In general, we consider changes to the following product-side features potentially problematic:
- **Grouping:** An SDK change might result in error events being grouped differently, because we remove, add or change some of the data on the event that is used in the grouping algorithm on the server. When you think a change might affect grouping, it's recommended to try the change yourself and check in Sentry to see if grouping is preserved.
- **Dashboards:** A user has set up a dashboard that filters on specific data and we change that data. For instance, changing a span's `op` might mean a dashboard showing those spans will be empty after an SDK update.
- **Alerts:** Alerts might stop firing because we've changed an attribute.

Changes to grouping, dashboards and alerts need closer inspection. In order to make a good decision, you can try to estimate how many users are affected using our data analytics tools. It always needs a human/team to weigh in.


#### Gauging the Impact in the Product

In order to gauge the impact of the change, you can consult internal stats on how many alerts or dashboards are using the specific property:
- You can reach out to the Data team.
- If you have Redash access (which you can request via the IT helpdesk), you can execute the queries yourself. The easiest way to do this is:
- Find an example dashboard that looks similar to what you need (for instance, [this dashboard](https://redash.getsentry.net/dashboards/372-span-status-usage-in-widgets-and-alerts) can be adapted for checking span-related alerts)
- Navigate to a specific widget on the dashboard, open the dropdown menu and click on `View Query`
- Fork the query on the top right
- Modify as you need and execute

If you find out only a small number of users is using the attribute you're about to change, you can consider releasing it in a minor version and reaching out to the folks affected directly. The Support team will be able to help.

The caveat to gauging impact this way is that self-hosted Sentries are not included. However, it still provides a good baseline: attribute usage stats on SaaS are unlikely to be vastly different from those on self-hosted.


### SDK Behavior Changes

There are also changes that technically don't require the user to adapt, but they might impact their UX significantly. These tend to be subtle and often need to be evaluated on a case-by-case basis. Be especially mindful of:

- Changes that affect the user's quota.

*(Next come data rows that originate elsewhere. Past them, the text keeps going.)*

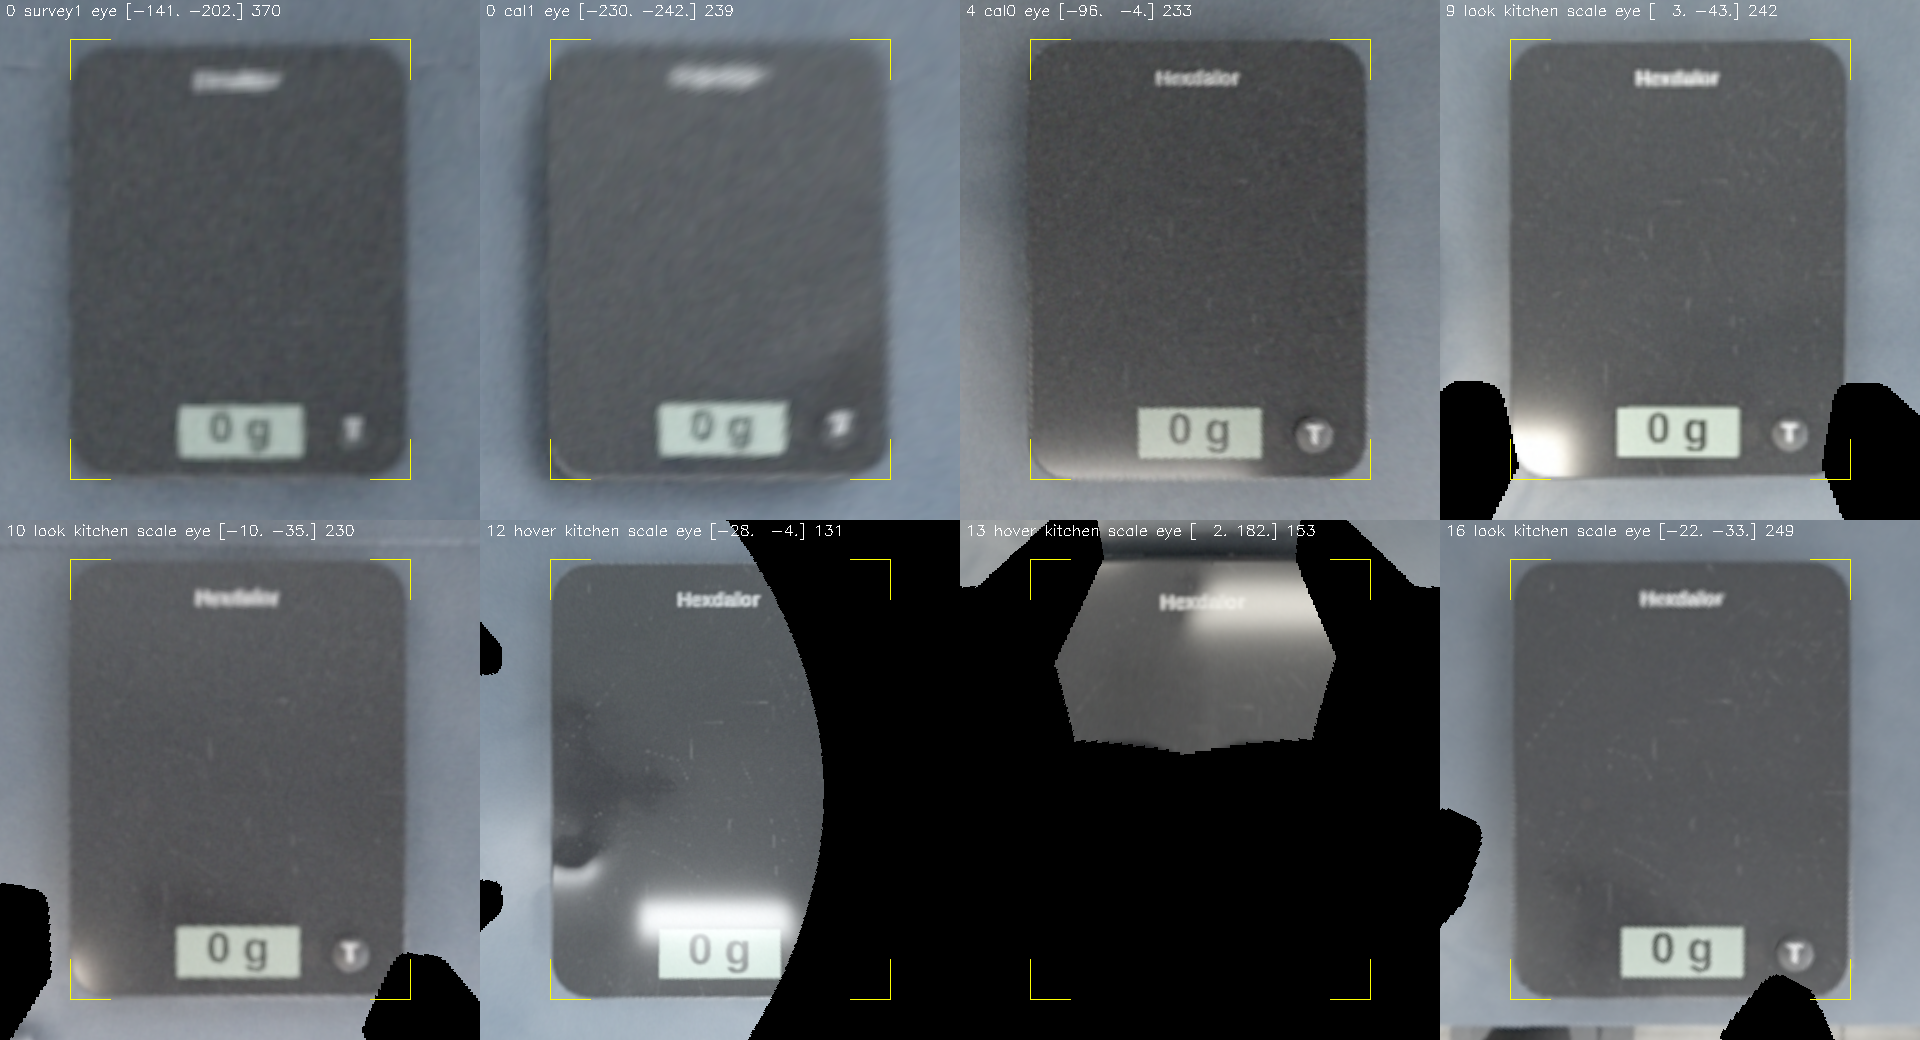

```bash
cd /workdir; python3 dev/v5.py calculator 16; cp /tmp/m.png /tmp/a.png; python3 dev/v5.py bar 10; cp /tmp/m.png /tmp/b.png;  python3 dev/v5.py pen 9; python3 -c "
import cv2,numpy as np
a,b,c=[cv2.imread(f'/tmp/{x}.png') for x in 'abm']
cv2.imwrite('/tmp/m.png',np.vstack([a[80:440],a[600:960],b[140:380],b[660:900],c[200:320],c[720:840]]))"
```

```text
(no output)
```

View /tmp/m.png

The SDK might, for instance, start sending much more spans because we auto-enabled an integration or changed an option from opt-in to on by default.
- Changes that might result in events being dropped. We might, for instance, increase or remove a default trimming limit in the SDK, which might result in payloads big enough that they are rejected during ingestion.


## Introducing Breaking Changes

So you're considering introducing a breaking change. How can you do this in a way that's least painful for the users?

Some of this is, again, dependent on your SDK's language. Some language communities are generally more open to new majors, while in others you can expect that introducing a new major release will mean folks will be less likely to upgrade.

In any case, introducing a new major release creates friction. The harder it is to upgrade, the less people will actually do it. We want to minimize the number of folks staying on old releases because upgrading is too much of a hassle for them.

Fortunately, there is always a lot you can do (and not do) to make the upgrade process smoother.

### Factors Increasing Friction

- Piling up breaking changes. Especially if you don't have major releases often, you might be tempted to queue a lot of breaking changes into one release.

### Ways to Lessen Friction

- Call-outs in relevant places in the docs and in the changelog.
- Deprecation warnings that a breaking change is coming.
- Supporting an intermediate period where both the old and the new way of doing things works.
- A polished migration guide with a lot of easily copy-pastable before-and-after examples.
- Trying to do the upgrade yourself on a test app. Instruct an LLM to do the update using your migration guide and see how well it works.
- Providing a tool that helps with the upgrade, for example using codemods.
- Maintain deprecated APIs, if possible, for another major version.